Section 6.2. Scope of Indemnification. To the fullest extent permitted by applicable law as in effect from time to time, the indemnity granted under this Article VI shall be against all liabilities, losses and expenses reasonably incurred by an Indemnitee in a Proceeding, including reasonable attorneys’ fees.
Section 6.3. Prepayment of Expenses. In connection with any Proceeding and before its final disposition, to the fullest extent not prohibited by applicable law the corporation will pay the expenses (including reasonable attorneys’ fees) incurred by the Indemnitee, provided, however, that such payment of expenses before the final disposition of the Proceeding will be made only if the following conditions are met:
A. the Indemnitee affirms to the corporation in writing that such person has complied with the standard of conduct for indemnification cited in Section 6.1.C. and agrees to repay all amounts advanced if it should ultimately be determined that the Indemnitee is not entitled to be indemnified under this Article VI or otherwise; and
B. in the event that (i) the Indemnitee declines the corporation’s offer of joint legal representation or (ii) the corporation does not offer joint legal representation, then as a condition of any payment of attorney fees under this Section 6.3, the attorney(s) retained by the Indemnitee must be reasonably acceptable to the corporation with written notice of same to the Indemnitee.

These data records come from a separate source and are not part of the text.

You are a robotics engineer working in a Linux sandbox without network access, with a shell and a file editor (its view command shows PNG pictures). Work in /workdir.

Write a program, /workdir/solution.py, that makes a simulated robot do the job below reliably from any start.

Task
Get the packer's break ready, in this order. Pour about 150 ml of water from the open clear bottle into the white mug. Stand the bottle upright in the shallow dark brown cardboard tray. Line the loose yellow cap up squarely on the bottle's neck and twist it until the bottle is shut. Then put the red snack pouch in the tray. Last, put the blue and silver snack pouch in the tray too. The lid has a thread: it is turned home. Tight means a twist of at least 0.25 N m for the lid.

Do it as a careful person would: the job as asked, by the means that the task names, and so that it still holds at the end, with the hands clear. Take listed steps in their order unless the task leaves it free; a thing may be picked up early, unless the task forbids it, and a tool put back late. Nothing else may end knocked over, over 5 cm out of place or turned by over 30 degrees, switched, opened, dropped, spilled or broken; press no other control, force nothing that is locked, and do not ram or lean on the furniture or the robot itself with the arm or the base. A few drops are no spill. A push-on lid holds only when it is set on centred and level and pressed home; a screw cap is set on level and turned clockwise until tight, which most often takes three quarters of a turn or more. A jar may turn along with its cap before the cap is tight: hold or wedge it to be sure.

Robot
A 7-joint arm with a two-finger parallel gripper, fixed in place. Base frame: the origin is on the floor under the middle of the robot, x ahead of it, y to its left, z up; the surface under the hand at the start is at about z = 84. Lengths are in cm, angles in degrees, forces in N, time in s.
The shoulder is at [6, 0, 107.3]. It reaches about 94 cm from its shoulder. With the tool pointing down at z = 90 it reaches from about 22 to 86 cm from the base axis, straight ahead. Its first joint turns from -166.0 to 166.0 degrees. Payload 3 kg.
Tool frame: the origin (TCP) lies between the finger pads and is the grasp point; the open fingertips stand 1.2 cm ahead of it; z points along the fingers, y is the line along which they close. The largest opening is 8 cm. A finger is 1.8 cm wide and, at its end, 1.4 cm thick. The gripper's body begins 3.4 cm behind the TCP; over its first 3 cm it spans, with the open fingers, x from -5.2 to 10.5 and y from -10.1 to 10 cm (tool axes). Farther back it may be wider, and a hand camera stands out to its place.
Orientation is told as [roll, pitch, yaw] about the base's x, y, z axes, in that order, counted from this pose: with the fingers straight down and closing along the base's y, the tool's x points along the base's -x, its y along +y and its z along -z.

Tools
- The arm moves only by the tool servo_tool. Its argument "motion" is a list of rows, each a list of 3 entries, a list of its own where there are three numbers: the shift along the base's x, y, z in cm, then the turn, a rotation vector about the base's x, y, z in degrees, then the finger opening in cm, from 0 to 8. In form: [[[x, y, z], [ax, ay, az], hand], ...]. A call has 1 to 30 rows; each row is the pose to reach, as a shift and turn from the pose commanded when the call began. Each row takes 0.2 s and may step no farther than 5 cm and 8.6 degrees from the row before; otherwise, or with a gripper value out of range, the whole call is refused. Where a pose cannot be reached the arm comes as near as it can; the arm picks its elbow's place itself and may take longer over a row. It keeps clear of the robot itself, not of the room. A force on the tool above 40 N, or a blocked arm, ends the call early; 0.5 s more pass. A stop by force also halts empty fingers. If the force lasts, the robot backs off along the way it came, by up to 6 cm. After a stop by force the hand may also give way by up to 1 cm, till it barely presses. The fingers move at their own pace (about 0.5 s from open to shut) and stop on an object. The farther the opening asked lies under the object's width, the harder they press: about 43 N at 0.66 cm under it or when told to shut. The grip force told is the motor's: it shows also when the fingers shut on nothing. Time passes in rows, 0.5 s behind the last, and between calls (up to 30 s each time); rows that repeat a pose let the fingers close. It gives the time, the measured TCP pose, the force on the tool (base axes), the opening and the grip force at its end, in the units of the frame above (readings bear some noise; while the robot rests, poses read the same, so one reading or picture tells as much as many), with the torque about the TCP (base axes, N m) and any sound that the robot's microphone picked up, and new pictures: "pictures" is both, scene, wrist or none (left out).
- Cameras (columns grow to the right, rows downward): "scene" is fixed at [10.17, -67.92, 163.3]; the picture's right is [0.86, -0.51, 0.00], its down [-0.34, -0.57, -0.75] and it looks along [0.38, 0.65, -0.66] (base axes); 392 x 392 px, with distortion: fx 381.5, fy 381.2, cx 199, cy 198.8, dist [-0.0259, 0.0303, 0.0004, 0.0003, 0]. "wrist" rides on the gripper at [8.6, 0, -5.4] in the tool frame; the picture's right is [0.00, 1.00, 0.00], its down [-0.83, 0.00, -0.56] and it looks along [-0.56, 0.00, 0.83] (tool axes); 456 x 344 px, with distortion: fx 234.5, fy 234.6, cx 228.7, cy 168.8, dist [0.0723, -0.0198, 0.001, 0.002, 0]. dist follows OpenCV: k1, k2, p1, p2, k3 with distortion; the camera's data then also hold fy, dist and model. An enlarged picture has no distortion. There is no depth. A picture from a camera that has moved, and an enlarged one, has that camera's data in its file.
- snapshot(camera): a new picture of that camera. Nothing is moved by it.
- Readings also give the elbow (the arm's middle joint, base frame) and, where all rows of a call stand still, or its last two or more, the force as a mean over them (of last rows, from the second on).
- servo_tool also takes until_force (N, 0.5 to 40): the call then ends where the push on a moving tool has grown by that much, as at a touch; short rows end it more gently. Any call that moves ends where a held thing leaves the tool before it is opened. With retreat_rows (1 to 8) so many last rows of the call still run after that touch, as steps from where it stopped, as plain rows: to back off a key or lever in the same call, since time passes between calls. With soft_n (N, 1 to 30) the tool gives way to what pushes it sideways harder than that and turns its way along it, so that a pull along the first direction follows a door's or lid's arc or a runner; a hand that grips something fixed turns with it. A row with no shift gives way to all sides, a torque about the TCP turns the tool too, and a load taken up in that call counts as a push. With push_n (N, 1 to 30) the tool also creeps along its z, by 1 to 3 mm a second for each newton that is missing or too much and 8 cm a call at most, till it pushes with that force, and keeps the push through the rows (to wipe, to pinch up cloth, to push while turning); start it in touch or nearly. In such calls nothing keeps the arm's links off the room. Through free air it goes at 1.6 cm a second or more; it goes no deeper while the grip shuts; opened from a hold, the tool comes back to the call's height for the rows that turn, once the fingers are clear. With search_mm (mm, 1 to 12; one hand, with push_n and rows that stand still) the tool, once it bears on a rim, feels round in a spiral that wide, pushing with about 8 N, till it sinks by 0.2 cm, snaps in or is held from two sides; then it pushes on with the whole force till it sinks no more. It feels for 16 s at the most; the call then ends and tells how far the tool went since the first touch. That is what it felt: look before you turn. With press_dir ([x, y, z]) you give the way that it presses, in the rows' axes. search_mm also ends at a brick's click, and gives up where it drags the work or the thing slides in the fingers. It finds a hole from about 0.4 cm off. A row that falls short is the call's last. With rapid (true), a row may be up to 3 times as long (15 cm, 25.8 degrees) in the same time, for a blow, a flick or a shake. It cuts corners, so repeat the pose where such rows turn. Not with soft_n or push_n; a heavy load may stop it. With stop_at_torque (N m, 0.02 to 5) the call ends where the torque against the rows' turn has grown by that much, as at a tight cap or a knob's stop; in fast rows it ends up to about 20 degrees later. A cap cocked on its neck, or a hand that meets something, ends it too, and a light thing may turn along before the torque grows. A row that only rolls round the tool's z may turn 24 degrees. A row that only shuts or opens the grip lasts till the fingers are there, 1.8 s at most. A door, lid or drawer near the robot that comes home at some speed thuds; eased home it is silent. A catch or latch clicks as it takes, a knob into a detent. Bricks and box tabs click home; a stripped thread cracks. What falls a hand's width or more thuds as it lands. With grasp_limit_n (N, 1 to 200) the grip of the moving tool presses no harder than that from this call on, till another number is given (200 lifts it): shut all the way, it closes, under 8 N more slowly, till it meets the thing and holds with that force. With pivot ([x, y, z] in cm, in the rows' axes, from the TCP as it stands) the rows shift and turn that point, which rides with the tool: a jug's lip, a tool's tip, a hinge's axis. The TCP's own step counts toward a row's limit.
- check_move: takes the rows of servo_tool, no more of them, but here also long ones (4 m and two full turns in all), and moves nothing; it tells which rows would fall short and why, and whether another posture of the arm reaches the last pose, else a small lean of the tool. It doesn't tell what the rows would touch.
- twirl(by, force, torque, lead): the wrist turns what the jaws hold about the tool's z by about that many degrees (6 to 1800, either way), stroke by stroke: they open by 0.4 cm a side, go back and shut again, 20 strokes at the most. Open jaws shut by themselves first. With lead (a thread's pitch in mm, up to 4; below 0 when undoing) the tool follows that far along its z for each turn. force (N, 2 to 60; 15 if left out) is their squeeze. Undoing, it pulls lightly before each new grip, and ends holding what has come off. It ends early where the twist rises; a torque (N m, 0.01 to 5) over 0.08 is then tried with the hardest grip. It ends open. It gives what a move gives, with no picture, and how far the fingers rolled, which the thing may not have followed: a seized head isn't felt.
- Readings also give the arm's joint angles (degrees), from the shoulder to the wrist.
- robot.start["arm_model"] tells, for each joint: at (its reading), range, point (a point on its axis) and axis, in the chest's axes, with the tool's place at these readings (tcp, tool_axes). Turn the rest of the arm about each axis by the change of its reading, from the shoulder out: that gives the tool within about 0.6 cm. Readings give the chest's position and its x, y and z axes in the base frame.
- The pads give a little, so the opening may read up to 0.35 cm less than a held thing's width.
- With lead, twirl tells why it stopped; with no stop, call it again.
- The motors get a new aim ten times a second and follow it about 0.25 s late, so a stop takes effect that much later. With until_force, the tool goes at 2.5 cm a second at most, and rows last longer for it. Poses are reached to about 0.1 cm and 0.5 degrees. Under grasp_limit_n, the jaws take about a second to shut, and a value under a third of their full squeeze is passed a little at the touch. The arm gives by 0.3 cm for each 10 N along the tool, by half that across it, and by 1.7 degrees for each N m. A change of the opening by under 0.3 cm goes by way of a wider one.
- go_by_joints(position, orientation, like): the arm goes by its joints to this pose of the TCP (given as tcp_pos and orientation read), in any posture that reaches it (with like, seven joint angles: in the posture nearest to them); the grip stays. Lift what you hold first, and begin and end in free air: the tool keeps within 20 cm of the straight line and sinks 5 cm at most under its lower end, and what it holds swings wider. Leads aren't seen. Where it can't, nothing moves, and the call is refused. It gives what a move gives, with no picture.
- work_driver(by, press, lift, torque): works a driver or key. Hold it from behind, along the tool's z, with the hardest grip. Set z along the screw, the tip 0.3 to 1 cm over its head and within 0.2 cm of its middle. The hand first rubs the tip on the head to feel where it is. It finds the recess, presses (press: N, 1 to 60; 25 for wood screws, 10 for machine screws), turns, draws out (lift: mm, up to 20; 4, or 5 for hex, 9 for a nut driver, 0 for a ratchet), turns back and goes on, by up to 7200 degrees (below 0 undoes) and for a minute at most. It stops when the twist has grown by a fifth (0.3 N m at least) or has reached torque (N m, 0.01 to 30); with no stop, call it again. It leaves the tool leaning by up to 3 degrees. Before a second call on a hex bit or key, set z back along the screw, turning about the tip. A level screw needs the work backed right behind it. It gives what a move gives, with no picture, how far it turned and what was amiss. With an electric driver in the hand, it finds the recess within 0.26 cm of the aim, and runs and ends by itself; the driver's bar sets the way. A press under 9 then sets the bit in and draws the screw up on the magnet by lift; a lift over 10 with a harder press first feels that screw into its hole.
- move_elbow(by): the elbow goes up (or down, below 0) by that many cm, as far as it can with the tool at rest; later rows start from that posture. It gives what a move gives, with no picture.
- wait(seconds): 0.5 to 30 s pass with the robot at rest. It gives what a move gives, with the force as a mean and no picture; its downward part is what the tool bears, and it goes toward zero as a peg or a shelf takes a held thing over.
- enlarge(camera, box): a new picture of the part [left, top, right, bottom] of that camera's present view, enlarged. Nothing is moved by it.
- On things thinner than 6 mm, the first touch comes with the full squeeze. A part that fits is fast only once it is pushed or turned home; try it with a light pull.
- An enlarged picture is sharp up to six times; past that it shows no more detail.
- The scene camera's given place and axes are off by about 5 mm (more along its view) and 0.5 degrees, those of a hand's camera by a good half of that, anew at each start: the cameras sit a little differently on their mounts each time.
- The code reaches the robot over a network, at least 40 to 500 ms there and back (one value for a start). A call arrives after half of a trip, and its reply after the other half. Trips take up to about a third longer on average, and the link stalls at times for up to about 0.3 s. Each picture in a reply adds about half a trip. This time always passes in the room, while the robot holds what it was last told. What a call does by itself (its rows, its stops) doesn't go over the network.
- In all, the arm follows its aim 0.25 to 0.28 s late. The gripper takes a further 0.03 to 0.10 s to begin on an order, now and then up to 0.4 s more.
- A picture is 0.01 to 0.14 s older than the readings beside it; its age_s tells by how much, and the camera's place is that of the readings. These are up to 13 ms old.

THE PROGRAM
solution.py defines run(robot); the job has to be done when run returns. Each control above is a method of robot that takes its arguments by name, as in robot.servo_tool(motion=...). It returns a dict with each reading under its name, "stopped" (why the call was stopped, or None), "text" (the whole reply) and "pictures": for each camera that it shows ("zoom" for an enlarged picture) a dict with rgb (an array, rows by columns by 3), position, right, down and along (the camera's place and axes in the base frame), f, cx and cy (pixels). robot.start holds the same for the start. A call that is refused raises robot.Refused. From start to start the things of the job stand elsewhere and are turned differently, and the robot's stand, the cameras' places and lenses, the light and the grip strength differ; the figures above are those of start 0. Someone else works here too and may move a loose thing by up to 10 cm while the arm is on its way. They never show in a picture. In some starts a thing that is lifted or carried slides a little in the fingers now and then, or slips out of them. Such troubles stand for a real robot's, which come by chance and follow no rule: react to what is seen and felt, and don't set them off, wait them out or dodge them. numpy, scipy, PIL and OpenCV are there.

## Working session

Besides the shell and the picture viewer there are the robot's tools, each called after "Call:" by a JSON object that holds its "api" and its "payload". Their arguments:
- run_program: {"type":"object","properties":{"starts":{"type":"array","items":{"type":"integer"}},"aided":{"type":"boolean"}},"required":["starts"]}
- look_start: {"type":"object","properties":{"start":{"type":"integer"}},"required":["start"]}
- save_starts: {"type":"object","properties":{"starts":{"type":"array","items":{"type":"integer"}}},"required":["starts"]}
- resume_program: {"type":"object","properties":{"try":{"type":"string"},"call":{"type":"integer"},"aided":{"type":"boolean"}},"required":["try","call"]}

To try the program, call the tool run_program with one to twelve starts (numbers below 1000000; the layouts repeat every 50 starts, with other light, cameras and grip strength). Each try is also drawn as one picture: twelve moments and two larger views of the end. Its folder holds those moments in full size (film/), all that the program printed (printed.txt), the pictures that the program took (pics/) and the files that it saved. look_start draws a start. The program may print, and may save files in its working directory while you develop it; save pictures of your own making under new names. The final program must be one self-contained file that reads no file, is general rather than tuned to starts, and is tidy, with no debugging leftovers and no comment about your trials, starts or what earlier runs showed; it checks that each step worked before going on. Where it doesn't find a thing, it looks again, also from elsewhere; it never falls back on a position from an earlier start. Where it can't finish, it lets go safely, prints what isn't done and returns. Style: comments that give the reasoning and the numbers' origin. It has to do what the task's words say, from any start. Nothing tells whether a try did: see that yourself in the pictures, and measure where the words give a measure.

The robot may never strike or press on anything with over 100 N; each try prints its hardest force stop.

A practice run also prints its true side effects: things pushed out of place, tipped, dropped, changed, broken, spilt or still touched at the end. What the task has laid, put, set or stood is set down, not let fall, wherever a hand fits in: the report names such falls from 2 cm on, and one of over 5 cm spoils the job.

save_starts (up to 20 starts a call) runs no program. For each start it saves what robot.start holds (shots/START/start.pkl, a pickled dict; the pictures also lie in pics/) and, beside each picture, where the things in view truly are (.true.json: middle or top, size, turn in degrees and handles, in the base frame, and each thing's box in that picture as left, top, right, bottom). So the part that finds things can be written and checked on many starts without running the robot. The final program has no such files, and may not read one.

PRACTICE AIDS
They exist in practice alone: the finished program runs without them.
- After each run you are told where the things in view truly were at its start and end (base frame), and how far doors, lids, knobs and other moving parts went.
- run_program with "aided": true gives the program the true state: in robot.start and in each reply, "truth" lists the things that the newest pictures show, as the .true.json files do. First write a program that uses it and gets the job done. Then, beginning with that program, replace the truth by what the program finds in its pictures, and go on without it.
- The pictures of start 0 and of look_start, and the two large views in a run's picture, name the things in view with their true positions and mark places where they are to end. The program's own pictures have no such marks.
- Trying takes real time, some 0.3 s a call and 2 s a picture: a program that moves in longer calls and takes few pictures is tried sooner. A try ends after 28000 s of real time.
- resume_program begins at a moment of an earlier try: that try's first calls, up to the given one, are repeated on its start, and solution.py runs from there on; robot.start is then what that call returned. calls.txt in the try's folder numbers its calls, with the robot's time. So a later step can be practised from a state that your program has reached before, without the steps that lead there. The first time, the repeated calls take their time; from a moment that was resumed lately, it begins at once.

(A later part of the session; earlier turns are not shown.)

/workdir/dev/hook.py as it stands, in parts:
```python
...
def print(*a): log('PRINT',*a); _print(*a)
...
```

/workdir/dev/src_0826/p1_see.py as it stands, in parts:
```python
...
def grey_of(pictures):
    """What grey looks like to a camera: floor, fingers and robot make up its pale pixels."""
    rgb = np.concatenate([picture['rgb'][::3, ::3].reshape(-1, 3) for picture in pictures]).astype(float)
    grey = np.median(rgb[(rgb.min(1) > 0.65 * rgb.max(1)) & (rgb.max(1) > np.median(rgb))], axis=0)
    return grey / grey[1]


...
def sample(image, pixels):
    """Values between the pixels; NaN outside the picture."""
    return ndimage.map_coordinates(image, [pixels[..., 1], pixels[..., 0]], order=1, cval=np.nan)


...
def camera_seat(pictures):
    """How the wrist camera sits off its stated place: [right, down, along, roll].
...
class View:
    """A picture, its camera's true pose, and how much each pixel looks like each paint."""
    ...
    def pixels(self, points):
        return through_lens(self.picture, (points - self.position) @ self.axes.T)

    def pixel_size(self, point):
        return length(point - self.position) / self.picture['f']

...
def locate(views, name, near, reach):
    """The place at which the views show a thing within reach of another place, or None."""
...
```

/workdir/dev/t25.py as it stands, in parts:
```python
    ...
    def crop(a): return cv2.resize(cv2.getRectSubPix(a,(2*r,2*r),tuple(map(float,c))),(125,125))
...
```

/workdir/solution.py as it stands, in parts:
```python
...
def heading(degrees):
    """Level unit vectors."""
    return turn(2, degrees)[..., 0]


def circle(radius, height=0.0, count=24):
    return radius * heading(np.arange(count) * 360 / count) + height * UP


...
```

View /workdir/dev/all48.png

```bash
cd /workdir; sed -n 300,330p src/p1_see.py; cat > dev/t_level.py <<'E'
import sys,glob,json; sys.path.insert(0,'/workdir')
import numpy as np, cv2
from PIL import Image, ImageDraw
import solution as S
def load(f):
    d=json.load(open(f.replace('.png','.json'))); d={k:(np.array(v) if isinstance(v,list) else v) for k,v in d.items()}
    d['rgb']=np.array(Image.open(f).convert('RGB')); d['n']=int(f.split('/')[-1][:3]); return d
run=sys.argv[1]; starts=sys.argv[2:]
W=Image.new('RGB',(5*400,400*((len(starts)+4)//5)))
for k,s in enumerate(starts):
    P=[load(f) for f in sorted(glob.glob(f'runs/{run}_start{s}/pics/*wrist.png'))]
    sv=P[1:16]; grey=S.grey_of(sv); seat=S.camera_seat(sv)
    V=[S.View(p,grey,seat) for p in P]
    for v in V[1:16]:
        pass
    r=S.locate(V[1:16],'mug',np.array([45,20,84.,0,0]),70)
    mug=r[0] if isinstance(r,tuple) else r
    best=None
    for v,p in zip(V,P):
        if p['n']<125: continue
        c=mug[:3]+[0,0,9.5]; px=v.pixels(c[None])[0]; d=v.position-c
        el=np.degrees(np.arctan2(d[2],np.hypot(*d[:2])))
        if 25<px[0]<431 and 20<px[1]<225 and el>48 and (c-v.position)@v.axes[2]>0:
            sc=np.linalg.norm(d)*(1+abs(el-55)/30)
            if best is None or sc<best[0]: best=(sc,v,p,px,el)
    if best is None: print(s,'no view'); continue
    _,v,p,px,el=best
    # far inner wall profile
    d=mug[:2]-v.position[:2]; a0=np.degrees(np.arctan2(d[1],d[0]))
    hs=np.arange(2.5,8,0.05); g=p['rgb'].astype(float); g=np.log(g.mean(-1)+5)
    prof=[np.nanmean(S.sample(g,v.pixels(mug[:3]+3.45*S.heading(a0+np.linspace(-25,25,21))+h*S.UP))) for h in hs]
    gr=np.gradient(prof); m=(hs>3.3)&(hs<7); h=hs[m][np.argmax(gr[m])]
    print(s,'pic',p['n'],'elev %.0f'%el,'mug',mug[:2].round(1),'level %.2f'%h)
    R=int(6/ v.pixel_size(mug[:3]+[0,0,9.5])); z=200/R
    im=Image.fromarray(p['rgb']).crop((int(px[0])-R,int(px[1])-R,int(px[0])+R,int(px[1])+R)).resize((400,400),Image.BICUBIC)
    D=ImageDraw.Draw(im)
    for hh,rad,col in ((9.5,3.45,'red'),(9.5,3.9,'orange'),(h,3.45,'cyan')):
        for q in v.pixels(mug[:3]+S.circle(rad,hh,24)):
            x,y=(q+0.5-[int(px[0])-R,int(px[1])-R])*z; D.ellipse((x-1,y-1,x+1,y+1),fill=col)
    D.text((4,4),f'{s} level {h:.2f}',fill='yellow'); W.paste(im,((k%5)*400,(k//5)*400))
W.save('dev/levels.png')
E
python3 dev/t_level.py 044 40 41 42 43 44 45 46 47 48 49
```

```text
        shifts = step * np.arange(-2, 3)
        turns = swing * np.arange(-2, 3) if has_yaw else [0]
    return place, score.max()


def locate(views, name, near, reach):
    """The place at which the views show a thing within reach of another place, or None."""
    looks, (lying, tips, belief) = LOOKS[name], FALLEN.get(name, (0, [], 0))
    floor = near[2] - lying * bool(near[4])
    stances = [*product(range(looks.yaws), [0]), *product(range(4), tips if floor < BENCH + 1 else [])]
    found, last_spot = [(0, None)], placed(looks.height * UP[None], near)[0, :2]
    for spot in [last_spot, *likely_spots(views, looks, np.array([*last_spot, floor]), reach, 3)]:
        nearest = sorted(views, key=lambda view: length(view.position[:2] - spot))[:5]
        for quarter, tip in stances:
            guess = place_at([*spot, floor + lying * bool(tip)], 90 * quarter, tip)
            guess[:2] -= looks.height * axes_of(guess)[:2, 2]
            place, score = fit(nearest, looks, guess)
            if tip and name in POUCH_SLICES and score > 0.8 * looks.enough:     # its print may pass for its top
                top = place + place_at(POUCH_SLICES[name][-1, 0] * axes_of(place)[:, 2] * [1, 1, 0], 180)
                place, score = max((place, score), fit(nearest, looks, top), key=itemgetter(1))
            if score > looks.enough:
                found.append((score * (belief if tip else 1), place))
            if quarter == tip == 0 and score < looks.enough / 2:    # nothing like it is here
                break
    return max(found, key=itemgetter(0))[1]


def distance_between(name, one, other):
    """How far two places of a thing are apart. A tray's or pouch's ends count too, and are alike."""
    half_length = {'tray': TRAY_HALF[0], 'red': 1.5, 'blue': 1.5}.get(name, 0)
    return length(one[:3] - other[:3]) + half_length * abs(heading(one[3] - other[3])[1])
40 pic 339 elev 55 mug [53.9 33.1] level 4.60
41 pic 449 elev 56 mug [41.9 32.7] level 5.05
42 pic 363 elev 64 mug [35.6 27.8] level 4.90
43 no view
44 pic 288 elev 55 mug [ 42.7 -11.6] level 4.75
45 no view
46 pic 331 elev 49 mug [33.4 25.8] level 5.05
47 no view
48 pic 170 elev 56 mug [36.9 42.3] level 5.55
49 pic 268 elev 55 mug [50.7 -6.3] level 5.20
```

Section 6.4. Claims and Demand Actions. If the Indemnitee makes a written demand on the corporation for indemnification or advancement of expenses in compliance with this Article VI, and the demand is not paid in full within thirty (30) days after the corporation receives the demand, the Indemnitee may sue the corporation to recover the unpaid amount of such demand (“Demand Action”). If the Demand Action is successful in whole or in part, the Indemnitee will be entitled to recover the reasonable expenses incurred in prosecuting the Demand Action, including reasonable attorney’s fees so incurred. In any such Demand Action the corporation bears the burden of proving that the Indemnitee is not entitled to the requested indemnification or advancement of expenses under this Article VI and applicable law.
Section 6.5. Nonexclusivity of Rights. Except as limited by Section 6.6, the rights conferred on any Indemnitee by this Article VI shall: (i) not be exclusive of any other rights which such Indemnitee may have or hereafter acquire under any statute, provision of the Certificate of Incorporation, these By -laws, agreement, vote of stockholders or disinterested directors or otherwise; (ii) continue as to a person who has ceased to be a director, officer or employee; and (iii) inure to the benefit of the heirs, executors and administrators of such person.